Lore turned back to Miles. “I don’t know how long this house will be safe. All I’ve done is try to confuse any of the hunting dogs that have picked up her scent. Eventually, it might not be enough.”
“I will not be a prisoner in this house,” Athena told her. “I will use my power to disguise my presence if necessary. I am content to remain here while this mortal shell recovers its strength. However, to complete our oath, I will have to leave these walls. And you, Melora Perseous, know less than you believe—you do not even know what the false Ares has spent these last seven years searching for.”
Castor’s face lit up again in her mind. He’s searching for something. . . .
“And you do?” Lore pressed.
Athena nodded. “This . . . poem you hold so dear, the one you recite as fact, it is either incomplete, or he searches for another version of it. One which tells of how the Agon ends and how its victor will claim unfathomable power.”
Lore’s mind shut down, leaving her body to react.
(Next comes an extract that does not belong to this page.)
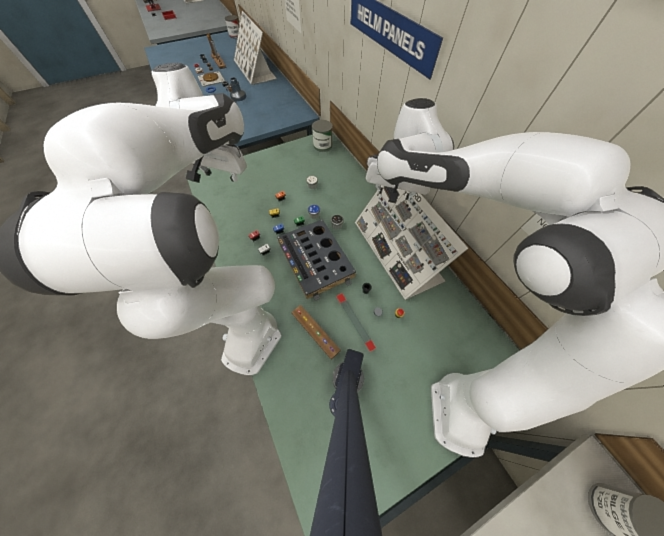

She stood so quickly from her chair that it fell back and clattered against the tile. There was nowhere to go, and nothing her hands could grip except the opposite arm. “What?”
Miles looked between them, confused.
Athena swayed in her seat, clearly unsteady from blood loss and internal injury.
“My sister and I tracked him. He desires this information above all else and has set his many hunters to search for it,” Athena said. “I am sure I do not need to tell you the sort of ruin he will bring to this world if he is able to find it. We must act with haste. If we locate this fragment or . . . new iteration . . . it will bring us into his path, and I will finish him.”
Finding a new version of the origin poem—if it even existed—would, of course, give Athena the same information Aristos Kadmou was after. Lore didn’t like the thought of any of them having it, hunter or immortal. She would have to find it first and, if possible, destroy it or . . .
Her mind finished the dark thought. Destroy any hunter who knows what it says.
“You’re not going to be able to kill him in your current state,” Lore told the goddess. “You probably need a blood transfusion and some kind of antibiotics at the very least.”
“I need no such remedies,” Athena said. “Do you doubt my strength, child?”